When I rose Mr. MacNairn had risen, too. When I turned to speak in my surprise, he had fixed on me his watchful look.

“Imagine its being Feargus at this hour!” I exclaimed. “And why did he pass by in such a hurry without answering? He must have been to a wedding and have been up all night. He looked—” I stopped a second and laughed.

“How did he look?” Mr. MacNairn asked.

“Pale! That won’t do—though he certainly didn’t look ill.” I laughed again. “I’m laughing because he looked almost like one of the White People.”

“Are you sure it was Feargus?” he said.

“Quite sure. No one else is the least like Feargus. Didn’t you see him yourself?”

“I don’t know him as well as you do; and there was the mist,” was his answer. “But he certainly was not one of the White People when I saw him last night.”

I wondered why he looked as he did when he took my hand and drew me down to my place on the plaid again. He did not let it go when he sat down by my side. He held it in his own large, handsome one, looking down on it a moment or so; and then he bent his head and kissed it long and slowly two or three times.

“Dear little Ysobel!” he said. “Beloved, strange little Ysobel.”

“Am I strange!” I said, softly.

“Yes, thank God!” he answered.

I had known that some day when we were at Muircarrie together he would tell me what his mother had told me—about what we three might have been to one another. I trembled with happiness at the thought of hearing him say it himself. I knew he was going to say it now.

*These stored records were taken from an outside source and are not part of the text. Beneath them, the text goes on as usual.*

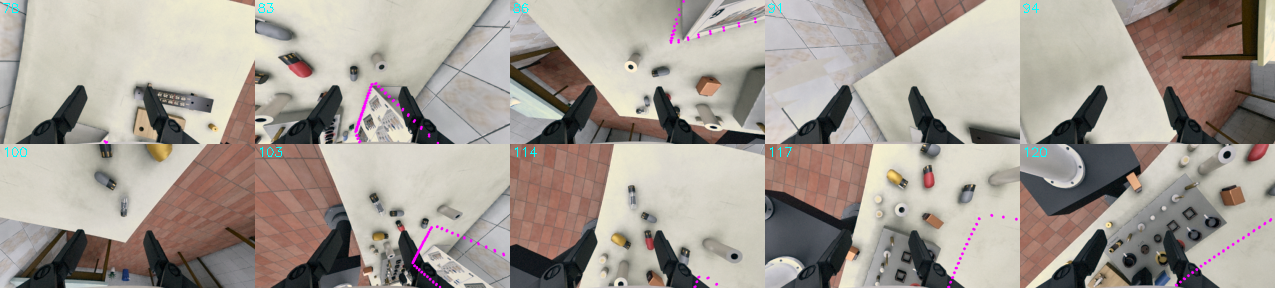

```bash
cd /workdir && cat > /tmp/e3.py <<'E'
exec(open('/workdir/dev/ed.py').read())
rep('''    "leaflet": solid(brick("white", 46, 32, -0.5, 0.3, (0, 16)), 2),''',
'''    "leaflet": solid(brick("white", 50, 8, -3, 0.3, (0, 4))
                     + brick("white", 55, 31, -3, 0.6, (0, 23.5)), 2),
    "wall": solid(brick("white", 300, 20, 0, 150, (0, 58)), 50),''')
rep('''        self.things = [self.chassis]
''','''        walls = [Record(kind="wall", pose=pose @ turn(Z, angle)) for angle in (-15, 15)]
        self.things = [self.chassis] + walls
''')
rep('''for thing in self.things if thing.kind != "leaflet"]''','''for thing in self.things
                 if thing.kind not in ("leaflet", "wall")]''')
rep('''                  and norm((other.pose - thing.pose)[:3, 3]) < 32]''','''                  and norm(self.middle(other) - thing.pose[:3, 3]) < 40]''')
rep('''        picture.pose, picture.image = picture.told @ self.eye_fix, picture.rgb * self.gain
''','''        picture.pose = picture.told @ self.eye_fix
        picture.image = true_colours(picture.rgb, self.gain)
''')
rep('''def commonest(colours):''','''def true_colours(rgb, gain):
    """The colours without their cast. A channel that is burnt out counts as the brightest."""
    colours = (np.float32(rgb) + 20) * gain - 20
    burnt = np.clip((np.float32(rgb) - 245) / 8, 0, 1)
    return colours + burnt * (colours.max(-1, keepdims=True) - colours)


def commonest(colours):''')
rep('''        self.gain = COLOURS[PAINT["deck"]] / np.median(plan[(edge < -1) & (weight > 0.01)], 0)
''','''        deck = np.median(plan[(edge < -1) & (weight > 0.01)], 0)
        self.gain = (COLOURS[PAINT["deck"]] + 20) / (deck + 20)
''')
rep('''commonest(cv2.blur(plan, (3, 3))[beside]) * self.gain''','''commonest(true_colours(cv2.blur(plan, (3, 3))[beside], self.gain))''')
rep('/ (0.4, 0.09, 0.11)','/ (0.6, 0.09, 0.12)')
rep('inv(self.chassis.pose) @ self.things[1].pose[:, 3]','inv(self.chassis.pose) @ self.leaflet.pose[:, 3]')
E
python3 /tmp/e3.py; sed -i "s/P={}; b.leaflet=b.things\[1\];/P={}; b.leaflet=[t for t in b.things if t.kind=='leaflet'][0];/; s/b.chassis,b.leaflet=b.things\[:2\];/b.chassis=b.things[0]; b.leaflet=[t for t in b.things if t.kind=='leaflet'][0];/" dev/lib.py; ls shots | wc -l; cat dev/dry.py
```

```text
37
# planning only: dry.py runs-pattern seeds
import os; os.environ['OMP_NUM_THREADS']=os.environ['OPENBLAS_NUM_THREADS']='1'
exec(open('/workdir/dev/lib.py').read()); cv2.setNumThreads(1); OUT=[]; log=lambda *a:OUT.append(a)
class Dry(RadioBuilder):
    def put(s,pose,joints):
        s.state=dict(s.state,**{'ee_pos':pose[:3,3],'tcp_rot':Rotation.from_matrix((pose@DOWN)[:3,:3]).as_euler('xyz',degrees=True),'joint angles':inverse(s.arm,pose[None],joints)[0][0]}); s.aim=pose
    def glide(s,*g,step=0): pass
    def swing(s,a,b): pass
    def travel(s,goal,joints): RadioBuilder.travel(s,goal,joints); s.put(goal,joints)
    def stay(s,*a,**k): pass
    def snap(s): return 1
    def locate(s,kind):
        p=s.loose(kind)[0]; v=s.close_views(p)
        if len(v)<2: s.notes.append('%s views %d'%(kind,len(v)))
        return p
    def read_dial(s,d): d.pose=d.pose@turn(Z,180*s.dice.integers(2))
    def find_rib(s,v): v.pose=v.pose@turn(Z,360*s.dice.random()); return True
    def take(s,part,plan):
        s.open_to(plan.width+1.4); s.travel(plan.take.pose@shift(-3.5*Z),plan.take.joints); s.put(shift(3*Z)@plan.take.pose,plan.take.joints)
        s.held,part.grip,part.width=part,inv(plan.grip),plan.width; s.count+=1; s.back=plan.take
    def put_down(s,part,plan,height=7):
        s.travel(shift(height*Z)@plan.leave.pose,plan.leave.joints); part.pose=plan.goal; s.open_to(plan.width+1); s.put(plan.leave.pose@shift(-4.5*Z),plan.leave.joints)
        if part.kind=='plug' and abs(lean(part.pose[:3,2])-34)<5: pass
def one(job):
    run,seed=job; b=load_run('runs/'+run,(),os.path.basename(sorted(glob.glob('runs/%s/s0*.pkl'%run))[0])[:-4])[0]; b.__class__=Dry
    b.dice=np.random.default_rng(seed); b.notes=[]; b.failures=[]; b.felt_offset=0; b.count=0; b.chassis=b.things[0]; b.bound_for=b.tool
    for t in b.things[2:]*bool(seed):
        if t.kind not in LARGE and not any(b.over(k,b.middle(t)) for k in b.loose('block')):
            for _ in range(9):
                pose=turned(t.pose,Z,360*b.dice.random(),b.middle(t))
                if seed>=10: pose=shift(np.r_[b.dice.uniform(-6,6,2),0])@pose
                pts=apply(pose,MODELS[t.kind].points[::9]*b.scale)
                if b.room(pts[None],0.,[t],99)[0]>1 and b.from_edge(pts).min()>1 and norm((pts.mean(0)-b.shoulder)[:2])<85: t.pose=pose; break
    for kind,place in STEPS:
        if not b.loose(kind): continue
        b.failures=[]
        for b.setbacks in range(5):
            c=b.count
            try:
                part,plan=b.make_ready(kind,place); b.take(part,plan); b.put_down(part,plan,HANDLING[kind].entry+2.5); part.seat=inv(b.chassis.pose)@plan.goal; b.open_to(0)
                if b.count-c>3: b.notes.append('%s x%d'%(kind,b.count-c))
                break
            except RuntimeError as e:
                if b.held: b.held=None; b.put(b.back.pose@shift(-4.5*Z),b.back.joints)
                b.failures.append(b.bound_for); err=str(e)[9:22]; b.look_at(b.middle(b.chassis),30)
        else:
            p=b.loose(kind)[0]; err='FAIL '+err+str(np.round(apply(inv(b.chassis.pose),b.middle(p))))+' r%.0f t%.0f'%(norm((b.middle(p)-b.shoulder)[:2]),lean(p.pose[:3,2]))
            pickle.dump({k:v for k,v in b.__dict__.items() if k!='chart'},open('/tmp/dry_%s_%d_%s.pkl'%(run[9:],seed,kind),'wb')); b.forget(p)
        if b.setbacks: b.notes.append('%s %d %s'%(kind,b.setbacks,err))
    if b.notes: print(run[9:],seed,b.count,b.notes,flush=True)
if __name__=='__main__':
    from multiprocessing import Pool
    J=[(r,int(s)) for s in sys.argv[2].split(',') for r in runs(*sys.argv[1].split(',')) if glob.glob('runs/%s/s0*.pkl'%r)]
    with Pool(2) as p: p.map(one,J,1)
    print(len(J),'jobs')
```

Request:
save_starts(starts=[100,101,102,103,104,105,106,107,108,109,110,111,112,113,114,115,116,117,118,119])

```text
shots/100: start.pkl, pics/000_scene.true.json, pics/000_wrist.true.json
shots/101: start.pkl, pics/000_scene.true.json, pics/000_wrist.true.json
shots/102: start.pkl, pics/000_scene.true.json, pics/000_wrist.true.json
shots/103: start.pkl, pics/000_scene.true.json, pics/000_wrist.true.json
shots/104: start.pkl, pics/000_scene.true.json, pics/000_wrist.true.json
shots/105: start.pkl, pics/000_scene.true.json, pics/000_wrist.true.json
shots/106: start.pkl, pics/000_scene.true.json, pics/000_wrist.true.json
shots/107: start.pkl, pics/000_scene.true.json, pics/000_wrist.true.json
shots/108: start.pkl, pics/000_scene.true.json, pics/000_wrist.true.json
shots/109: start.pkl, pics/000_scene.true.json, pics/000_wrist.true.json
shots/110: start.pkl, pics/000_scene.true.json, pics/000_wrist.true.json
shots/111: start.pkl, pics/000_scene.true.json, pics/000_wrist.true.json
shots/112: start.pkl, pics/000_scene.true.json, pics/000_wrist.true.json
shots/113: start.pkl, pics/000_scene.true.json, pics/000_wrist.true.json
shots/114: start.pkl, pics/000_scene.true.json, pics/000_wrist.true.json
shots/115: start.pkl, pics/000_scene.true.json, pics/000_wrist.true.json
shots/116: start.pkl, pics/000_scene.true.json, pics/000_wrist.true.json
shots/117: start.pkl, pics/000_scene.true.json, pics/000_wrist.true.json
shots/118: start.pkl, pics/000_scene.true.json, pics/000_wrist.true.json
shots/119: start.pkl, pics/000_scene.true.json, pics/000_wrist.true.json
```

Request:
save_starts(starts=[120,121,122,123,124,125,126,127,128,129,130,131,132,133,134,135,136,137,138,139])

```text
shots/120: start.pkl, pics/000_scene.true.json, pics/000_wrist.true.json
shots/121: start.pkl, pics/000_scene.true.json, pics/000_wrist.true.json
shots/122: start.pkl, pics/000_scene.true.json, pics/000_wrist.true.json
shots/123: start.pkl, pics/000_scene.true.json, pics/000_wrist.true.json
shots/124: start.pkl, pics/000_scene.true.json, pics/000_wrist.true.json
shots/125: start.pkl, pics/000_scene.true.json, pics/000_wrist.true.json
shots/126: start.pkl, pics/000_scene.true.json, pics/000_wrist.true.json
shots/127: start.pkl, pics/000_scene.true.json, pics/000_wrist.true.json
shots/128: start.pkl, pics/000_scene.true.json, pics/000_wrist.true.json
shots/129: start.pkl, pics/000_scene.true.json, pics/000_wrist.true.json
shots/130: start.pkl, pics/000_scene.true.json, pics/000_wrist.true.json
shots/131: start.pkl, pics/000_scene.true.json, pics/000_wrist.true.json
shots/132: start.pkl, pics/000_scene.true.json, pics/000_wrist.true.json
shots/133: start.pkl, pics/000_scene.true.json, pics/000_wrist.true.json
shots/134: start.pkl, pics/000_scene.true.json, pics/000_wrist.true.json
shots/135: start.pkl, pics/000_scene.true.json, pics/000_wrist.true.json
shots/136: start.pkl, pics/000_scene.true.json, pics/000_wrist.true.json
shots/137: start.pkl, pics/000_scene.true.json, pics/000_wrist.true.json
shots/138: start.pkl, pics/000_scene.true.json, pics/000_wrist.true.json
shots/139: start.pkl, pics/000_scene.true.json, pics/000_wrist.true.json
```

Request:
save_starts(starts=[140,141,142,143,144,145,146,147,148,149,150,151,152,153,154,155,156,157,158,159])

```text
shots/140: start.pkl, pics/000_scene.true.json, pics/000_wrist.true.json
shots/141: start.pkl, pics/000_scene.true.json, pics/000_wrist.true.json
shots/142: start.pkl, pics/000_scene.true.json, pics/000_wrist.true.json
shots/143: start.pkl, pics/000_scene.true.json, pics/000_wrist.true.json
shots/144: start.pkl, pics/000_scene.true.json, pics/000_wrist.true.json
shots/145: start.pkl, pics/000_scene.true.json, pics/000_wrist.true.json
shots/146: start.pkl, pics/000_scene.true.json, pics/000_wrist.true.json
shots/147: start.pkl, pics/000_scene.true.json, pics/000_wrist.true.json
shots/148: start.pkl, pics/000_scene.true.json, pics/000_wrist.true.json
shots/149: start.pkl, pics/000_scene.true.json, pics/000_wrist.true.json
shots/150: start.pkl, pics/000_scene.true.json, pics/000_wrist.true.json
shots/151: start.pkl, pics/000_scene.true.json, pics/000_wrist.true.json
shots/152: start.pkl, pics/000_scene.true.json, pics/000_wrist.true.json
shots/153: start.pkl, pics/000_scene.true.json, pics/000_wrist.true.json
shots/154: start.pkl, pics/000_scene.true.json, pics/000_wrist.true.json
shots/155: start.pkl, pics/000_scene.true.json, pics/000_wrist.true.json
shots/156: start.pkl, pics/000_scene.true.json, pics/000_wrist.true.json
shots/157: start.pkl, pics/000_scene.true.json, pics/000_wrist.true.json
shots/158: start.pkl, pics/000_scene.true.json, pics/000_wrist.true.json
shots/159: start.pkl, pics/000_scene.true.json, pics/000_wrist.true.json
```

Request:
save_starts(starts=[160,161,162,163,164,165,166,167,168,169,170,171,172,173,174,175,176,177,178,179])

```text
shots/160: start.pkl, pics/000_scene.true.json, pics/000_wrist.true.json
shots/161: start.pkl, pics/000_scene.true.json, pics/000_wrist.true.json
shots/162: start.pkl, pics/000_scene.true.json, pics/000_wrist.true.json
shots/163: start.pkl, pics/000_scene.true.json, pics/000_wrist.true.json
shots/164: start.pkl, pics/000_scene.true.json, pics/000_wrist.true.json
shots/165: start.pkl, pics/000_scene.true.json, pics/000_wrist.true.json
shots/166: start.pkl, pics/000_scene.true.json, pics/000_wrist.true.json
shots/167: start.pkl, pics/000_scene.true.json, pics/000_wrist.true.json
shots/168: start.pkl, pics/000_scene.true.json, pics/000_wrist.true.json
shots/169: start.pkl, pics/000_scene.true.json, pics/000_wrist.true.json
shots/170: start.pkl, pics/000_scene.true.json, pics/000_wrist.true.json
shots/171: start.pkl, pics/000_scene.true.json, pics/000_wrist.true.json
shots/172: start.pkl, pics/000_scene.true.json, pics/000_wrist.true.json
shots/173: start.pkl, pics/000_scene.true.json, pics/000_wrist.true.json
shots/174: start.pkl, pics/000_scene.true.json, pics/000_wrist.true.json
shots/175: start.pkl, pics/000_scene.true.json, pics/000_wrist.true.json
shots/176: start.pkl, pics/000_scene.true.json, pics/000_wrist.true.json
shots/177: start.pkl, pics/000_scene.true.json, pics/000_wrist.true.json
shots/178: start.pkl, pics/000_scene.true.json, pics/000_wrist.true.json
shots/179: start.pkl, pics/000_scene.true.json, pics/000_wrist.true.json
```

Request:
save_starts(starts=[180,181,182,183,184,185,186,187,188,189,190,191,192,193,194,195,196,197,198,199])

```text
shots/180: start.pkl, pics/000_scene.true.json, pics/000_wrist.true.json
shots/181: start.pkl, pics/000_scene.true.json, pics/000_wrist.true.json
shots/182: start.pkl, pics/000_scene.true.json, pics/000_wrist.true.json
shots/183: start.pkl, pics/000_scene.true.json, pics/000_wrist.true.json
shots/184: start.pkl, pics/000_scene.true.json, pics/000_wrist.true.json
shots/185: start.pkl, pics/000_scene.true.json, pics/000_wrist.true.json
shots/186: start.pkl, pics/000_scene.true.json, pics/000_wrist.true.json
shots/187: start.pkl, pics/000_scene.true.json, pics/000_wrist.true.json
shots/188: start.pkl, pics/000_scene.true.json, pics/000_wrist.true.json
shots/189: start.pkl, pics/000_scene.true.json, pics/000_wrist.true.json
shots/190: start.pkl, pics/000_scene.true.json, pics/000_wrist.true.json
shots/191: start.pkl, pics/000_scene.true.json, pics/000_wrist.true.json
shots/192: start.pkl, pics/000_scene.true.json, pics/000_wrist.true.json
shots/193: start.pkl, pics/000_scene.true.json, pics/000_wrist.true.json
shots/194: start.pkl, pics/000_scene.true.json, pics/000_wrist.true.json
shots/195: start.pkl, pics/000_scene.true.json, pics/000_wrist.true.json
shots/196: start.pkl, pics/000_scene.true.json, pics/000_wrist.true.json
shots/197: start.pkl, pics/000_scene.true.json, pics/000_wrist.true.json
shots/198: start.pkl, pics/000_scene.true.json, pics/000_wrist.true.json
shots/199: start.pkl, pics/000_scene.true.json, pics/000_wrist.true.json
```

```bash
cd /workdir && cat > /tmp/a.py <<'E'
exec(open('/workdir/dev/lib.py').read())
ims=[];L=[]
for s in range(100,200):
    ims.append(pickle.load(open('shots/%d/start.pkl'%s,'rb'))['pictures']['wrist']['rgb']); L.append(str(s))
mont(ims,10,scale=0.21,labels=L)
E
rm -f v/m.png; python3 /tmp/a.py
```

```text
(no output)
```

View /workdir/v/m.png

He held my hand and stroked it. “My mother told you, Ysobel—what I am waiting for?” he said.

“Yes.”

“Do you know I love you?” he said, very low.

“Yes. I love you, too. My whole life would have been heaven if we could always have been together,” was my answer.

He drew me up into his arms so that my cheek lay against his breast as I went on, holding fast to the rough tweed of his jacket and whispering: “I should have belonged to you two, heart and body and soul. I should never have been lonely again. I should have known nothing, whatsoever happened, but tender joy.”

“Whatsoever happened?” he murmured.

“Whatsoever happens now, Ysobel, know nothing but tender joy. I think you CAN. ‘Out on the Hillside!’ Let us remember.”

“Yes, yes,” I said; “‘Out on the Hillside.’” And our two faces, damp with the sweet mist, were pressed together.